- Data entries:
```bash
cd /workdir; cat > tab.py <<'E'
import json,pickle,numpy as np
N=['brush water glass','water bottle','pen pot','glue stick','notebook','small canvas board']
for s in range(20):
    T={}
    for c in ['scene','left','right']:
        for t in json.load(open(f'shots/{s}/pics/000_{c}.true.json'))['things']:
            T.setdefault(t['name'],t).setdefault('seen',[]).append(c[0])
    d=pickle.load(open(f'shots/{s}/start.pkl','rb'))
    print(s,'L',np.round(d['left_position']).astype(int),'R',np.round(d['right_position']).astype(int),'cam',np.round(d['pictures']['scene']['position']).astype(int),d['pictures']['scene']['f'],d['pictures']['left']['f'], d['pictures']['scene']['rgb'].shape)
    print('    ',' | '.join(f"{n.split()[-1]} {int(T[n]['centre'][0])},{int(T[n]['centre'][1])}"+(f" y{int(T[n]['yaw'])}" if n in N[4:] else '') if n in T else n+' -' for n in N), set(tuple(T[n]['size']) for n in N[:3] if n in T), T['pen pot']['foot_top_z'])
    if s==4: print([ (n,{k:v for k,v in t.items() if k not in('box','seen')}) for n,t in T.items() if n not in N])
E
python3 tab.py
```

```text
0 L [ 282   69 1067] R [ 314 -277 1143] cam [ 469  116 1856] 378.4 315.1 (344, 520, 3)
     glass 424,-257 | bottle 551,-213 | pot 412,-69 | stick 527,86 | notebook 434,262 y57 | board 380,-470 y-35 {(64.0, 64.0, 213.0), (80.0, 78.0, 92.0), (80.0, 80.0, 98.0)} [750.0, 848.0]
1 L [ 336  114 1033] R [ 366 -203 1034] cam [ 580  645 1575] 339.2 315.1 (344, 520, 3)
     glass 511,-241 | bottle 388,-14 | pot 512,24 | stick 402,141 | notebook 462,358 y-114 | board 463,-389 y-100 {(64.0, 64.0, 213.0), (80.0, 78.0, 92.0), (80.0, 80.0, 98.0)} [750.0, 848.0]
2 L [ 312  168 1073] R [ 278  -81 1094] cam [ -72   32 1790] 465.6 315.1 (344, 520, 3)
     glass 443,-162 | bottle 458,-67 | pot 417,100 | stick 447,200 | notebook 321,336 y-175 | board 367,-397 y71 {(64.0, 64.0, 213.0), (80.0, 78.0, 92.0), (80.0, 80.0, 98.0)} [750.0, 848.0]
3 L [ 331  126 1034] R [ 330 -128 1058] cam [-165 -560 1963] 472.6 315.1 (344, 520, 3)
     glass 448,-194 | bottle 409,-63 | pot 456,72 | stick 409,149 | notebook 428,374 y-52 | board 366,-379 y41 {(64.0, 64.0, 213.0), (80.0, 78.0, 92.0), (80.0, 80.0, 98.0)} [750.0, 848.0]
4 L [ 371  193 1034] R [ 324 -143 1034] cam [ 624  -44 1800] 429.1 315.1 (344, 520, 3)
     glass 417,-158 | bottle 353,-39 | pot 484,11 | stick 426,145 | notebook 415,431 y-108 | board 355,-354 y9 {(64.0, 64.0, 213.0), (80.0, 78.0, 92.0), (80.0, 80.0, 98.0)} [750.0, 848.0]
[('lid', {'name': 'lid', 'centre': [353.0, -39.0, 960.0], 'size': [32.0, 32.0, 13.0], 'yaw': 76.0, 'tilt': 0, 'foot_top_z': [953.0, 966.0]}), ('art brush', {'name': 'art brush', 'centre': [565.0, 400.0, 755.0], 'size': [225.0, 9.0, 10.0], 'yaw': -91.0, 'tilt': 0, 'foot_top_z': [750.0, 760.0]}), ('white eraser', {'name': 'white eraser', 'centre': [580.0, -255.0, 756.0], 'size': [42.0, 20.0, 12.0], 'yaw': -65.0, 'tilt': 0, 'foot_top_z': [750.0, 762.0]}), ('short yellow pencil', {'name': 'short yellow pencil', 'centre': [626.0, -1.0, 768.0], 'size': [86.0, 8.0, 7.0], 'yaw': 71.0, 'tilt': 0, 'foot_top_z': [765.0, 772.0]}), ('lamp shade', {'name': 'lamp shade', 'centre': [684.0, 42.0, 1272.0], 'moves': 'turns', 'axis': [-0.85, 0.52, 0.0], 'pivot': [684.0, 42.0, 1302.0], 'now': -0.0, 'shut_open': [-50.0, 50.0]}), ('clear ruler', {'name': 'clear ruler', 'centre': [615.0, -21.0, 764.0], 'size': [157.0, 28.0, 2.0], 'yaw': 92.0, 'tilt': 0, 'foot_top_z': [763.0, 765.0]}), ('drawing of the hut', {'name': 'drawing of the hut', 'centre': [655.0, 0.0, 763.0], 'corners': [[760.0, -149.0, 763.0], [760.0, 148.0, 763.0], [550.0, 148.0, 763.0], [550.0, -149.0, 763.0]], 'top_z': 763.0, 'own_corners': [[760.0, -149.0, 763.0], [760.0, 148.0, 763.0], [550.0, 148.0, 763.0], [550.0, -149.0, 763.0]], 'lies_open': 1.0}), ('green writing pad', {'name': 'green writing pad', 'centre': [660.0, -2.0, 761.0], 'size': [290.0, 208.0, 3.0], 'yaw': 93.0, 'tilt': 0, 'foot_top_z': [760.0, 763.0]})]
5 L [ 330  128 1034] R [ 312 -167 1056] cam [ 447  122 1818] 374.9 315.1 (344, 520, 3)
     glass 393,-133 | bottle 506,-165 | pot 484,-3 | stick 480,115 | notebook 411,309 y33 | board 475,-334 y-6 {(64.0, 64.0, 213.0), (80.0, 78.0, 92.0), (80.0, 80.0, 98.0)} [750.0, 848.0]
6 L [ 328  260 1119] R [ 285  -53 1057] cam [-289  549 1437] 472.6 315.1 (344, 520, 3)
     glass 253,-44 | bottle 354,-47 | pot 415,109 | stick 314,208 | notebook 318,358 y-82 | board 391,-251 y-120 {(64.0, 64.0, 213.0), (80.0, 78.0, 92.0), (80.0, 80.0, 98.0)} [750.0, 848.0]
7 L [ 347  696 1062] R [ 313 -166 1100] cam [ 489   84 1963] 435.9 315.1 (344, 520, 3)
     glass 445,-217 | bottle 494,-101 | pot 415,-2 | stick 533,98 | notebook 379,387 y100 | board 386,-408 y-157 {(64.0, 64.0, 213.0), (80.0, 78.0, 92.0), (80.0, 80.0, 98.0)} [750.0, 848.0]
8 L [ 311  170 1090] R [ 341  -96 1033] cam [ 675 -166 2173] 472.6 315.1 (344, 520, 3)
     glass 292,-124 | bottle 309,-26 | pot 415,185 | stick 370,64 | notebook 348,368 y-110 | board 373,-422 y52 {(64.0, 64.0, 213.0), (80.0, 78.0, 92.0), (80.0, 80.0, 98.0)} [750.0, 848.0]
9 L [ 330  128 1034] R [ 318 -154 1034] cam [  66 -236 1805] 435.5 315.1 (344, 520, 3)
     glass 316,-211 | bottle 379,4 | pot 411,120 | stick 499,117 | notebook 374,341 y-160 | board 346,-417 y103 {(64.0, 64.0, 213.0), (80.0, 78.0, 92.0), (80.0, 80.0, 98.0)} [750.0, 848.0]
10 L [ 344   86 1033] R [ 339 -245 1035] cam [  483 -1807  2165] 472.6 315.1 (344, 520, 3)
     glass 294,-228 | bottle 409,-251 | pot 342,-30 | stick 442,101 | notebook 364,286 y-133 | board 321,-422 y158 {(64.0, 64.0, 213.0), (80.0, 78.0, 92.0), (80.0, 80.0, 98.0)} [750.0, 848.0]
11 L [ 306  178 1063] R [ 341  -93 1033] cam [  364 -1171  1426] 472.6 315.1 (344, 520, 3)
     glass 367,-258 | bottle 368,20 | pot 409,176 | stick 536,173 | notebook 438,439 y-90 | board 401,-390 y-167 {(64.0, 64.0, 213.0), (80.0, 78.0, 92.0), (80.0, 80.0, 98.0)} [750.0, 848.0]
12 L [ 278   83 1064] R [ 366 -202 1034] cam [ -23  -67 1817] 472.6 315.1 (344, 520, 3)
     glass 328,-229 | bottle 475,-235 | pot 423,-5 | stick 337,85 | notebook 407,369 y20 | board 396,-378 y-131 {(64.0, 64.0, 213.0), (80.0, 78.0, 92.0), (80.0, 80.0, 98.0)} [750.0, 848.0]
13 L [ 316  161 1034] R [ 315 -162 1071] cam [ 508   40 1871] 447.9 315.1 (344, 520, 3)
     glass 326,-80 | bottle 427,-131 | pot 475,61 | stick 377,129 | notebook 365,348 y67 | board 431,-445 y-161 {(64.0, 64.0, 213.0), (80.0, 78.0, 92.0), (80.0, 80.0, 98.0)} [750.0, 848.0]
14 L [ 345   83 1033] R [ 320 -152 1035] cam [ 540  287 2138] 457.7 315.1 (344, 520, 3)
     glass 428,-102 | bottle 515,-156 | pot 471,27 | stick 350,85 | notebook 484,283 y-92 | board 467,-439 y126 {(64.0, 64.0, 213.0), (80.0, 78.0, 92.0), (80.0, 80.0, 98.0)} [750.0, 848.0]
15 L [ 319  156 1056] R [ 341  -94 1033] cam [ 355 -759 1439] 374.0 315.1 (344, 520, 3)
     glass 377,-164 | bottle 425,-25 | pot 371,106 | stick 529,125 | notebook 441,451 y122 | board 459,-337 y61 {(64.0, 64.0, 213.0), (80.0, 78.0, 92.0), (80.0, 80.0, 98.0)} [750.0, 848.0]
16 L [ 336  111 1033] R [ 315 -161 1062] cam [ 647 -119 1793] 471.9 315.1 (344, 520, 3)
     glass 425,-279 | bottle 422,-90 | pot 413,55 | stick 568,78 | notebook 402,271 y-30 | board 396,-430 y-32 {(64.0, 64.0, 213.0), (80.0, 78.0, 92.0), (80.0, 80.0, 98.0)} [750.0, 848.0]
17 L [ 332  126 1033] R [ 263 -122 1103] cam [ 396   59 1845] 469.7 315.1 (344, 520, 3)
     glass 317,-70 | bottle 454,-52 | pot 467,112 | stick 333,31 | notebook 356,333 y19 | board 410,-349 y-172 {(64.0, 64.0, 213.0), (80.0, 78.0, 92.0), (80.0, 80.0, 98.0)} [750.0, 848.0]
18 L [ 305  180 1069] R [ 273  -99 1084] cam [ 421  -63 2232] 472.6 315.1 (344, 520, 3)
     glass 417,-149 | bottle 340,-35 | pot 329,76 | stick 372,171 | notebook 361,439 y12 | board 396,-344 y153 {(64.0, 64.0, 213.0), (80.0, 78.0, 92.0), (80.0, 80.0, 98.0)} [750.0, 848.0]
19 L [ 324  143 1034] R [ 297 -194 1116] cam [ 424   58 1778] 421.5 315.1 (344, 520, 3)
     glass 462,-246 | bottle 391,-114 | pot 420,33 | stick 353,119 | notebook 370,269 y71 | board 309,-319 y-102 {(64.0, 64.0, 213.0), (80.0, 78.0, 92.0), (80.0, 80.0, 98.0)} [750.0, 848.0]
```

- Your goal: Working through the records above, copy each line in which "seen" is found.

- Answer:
            T.setdefault(t['name'],t).setdefault('seen',[]).append(c[0])
    if s==4: print([ (n,{k:v for k,v in t.items() if k not in('box','seen')}) for n,t in T.items() if n not in N])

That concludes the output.